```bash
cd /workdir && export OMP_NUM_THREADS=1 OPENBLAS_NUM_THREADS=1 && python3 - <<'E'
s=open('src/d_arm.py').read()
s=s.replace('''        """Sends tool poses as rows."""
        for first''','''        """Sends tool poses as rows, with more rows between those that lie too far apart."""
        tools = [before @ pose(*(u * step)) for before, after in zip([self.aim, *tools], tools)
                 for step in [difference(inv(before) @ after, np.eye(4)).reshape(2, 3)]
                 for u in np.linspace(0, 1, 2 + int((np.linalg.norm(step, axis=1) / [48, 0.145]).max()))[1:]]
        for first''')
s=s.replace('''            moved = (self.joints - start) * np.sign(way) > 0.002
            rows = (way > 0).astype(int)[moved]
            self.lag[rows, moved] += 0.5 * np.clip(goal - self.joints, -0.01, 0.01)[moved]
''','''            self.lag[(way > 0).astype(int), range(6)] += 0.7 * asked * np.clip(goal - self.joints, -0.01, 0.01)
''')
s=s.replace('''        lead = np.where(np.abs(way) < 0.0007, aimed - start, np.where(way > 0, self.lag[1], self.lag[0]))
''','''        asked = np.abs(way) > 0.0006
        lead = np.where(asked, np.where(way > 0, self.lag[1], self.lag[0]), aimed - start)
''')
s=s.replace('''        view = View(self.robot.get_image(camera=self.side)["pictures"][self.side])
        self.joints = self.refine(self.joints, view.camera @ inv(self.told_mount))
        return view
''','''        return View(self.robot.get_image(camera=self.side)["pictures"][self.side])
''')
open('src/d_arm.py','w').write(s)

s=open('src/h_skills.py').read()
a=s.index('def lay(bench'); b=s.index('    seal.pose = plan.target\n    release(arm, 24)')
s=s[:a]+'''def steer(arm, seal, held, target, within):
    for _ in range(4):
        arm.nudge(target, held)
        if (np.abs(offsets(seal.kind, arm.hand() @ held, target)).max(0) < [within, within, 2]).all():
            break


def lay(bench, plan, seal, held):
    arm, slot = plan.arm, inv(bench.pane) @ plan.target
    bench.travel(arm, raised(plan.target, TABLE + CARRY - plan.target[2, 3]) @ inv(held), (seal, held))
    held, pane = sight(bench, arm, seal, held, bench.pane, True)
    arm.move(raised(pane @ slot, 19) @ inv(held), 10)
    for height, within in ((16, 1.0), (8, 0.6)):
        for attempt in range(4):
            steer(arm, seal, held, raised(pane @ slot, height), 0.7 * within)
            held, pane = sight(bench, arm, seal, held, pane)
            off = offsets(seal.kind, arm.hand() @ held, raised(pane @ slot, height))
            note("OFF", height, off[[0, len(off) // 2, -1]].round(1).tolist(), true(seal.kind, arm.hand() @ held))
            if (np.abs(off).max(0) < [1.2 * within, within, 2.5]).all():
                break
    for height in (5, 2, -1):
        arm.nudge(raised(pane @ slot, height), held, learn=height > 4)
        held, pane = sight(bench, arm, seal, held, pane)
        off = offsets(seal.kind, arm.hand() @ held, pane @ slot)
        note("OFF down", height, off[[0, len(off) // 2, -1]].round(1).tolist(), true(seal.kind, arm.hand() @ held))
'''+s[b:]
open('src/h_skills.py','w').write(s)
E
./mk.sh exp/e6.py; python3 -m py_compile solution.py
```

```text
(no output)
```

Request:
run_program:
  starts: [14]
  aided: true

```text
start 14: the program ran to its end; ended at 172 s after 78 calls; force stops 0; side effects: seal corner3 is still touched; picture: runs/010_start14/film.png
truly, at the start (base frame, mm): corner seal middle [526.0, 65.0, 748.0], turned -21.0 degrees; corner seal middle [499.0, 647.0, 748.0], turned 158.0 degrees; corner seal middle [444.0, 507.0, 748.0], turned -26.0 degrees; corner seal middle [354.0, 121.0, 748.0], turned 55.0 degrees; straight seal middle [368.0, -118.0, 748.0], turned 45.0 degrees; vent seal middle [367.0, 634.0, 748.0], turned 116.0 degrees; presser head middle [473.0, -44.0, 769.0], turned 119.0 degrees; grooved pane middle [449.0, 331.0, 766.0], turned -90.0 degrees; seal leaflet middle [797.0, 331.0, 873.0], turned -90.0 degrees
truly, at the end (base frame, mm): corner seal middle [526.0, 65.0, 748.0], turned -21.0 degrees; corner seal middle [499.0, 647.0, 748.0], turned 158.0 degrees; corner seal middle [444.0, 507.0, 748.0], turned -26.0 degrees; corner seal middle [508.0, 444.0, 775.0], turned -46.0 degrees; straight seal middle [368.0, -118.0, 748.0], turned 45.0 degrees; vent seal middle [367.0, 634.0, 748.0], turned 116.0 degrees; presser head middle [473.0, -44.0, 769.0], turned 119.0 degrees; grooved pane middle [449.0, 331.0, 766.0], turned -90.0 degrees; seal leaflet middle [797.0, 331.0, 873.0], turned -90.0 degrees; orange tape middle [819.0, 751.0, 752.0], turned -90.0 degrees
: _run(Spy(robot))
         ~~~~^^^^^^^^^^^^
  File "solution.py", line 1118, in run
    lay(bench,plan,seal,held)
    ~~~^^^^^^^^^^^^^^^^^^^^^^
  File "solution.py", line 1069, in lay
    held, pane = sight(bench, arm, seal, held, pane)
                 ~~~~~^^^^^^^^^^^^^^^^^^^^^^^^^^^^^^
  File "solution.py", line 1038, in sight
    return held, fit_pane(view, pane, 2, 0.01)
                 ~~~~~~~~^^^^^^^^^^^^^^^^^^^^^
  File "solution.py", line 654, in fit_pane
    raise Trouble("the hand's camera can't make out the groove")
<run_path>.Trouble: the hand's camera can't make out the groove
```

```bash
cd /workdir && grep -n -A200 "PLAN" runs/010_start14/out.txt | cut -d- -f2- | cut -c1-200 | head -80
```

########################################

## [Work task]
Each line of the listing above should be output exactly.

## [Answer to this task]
```bash
cd /workdir && export OMP_NUM_THREADS=1 OPENBLAS_NUM_THREADS=1 && python3 - <<'E'
s=open('src/d_arm.py').read()
s=s.replace('''        """Sends tool poses as rows."""
        for first''','''        """Sends tool poses as rows, with more rows between those that lie too far apart."""
        tools = [before @ pose(*(u * step)) for before, after in zip([self.aim, *tools], tools)
                 for step in [difference(inv(before) @ after, np.eye(4)).reshape(2, 3)]
                 for u in np.linspace(0, 1, 2 + int((np.linalg.norm(step, axis=1) / [48, 0.145]).max()))[1:]]
        for first''')
s=s.replace('''            moved = (self.joints - start) * np.sign(way) > 0.002
            rows = (way > 0).astype(int)[moved]
            self.lag[rows, moved] += 0.5 * np.clip(goal - self.joints, -0.01, 0.01)[moved]
''','''            self.lag[(way > 0).astype(int), range(6)] += 0.7 * asked * np.clip(goal - self.joints, -0.01, 0.01)
''')
s=s.replace('''        lead = np.where(np.abs(way) < 0.0007, aimed - start, np.where(way > 0, self.lag[1], self.lag[0]))
''','''        asked = np.abs(way) > 0.0006
        lead = np.where(asked, np.where(way > 0, self.lag[1], self.lag[0]), aimed - start)
''')
s=s.replace('''        view = View(self.robot.get_image(camera=self.side)["pictures"][self.side])
        self.joints = self.refine(self.joints, view.camera @ inv(self.told_mount))
        return view
''','''        return View(self.robot.get_image(camera=self.side)["pictures"][self.side])
''')
open('src/d_arm.py','w').write(s)

s=open('src/h_skills.py').read()
a=s.index('def lay(bench'); b=s.index('    seal.pose = plan.target\n    release(arm, 24)')
s=s[:a]+'''def steer(arm, seal, held, target, within):
    for _ in range(4):
        arm.nudge(target, held)
        if (np.abs(offsets(seal.kind, arm.hand() @ held, target)).max(0) < [within, within, 2]).all():
            break


def lay(bench, plan, seal, held):
    arm, slot = plan.arm, inv(bench.pane) @ plan.target
    bench.travel(arm, raised(plan.target, TABLE + CARRY - plan.target[2, 3]) @ inv(held), (seal, held))
    held, pane = sight(bench, arm, seal, held, bench.pane, True)
    arm.move(raised(pane @ slot, 19) @ inv(held), 10)
    for height, within in ((16, 1.0), (8, 0.6)):
        for attempt in range(4):
            steer(arm, seal, held, raised(pane @ slot, height), 0.7 * within)
            held, pane = sight(bench, arm, seal, held, pane)
            off = offsets(seal.kind, arm.hand() @ held, raised(pane @ slot, height))
            note("OFF", height, off[[0, len(off) // 2, -1]].round(1).tolist(), true(seal.kind, arm.hand() @ held))
            if (np.abs(off).max(0) < [1.2 * within, within, 2.5]).all():
                break
    for height in (5, 2, -1):
        arm.nudge(raised(pane @ slot, height), held, learn=height > 4)
        held, pane = sight(bench, arm, seal, held, pane)
        off = offsets(seal.kind, arm.hand() @ held, pane @ slot)
        note("OFF down", height, off[[0, len(off) // 2, -1]].round(1).tolist(), true(seal.kind, arm.hand() @ held))
'''+s[b:]
open('src/h_skills.py','w').write(s)
E
./mk.sh exp/e6.py; python3 -m py_compile solution.py
```

```text
(no output)
```

Request:
run_program:
  starts: [14]
  aided: true

```text
start 14: the program ran to its end; ended at 172 s after 78 calls; force stops 0; side effects: seal corner3 is still touched; picture: runs/010_start14/film.png
truly, at the start (base frame, mm): corner seal middle [526.0, 65.0, 748.0], turned -21.0 degrees; corner seal middle [499.0, 647.0, 748.0], turned 158.0 degrees; corner seal middle [444.0, 507.0, 748.0], turned -26.0 degrees; corner seal middle [354.0, 121.0, 748.0], turned 55.0 degrees; straight seal middle [368.0, -118.0, 748.0], turned 45.0 degrees; vent seal middle [367.0, 634.0, 748.0], turned 116.0 degrees; presser head middle [473.0, -44.0, 769.0], turned 119.0 degrees; grooved pane middle [449.0, 331.0, 766.0], turned -90.0 degrees; seal leaflet middle [797.0, 331.0, 873.0], turned -90.0 degrees
truly, at the end (base frame, mm): corner seal middle [526.0, 65.0, 748.0], turned -21.0 degrees; corner seal middle [499.0, 647.0, 748.0], turned 158.0 degrees; corner seal middle [444.0, 507.0, 748.0], turned -26.0 degrees; corner seal middle [508.0, 444.0, 775.0], turned -46.0 degrees; straight seal middle [368.0, -118.0, 748.0], turned 45.0 degrees; vent seal middle [367.0, 634.0, 748.0], turned 116.0 degrees; presser head middle [473.0, -44.0, 769.0], turned 119.0 degrees; grooved pane middle [449.0, 331.0, 766.0], turned -90.0 degrees; seal leaflet middle [797.0, 331.0, 873.0], turned -90.0 degrees; orange tape middle [819.0, 751.0, 752.0], turned -90.0 degrees
: _run(Spy(robot))
         ~~~~^^^^^^^^^^^^
  File "solution.py", line 1118, in run
    lay(bench,plan,seal,held)
    ~~~^^^^^^^^^^^^^^^^^^^^^^
  File "solution.py", line 1069, in lay
    held, pane = sight(bench, arm, seal, held, pane)
                 ~~~~~^^^^^^^^^^^^^^^^^^^^^^^^^^^^^^
  File "solution.py", line 1038, in sight
    return held, fit_pane(view, pane, 2, 0.01)
                 ~~~~~~~~^^^^^^^^^^^^^^^^^^^^^
  File "solution.py", line 654, in fit_pane
    raise Trouble("the hand's camera can't make out the groove")
<run_path>.Trouble: the hand's camera can't make out the groove
```

```bash
cd /workdir && grep -n -A200 "PLAN" runs/010_start14/out.txt | cut -d- -f2- | cut -c1-200 | head -80
```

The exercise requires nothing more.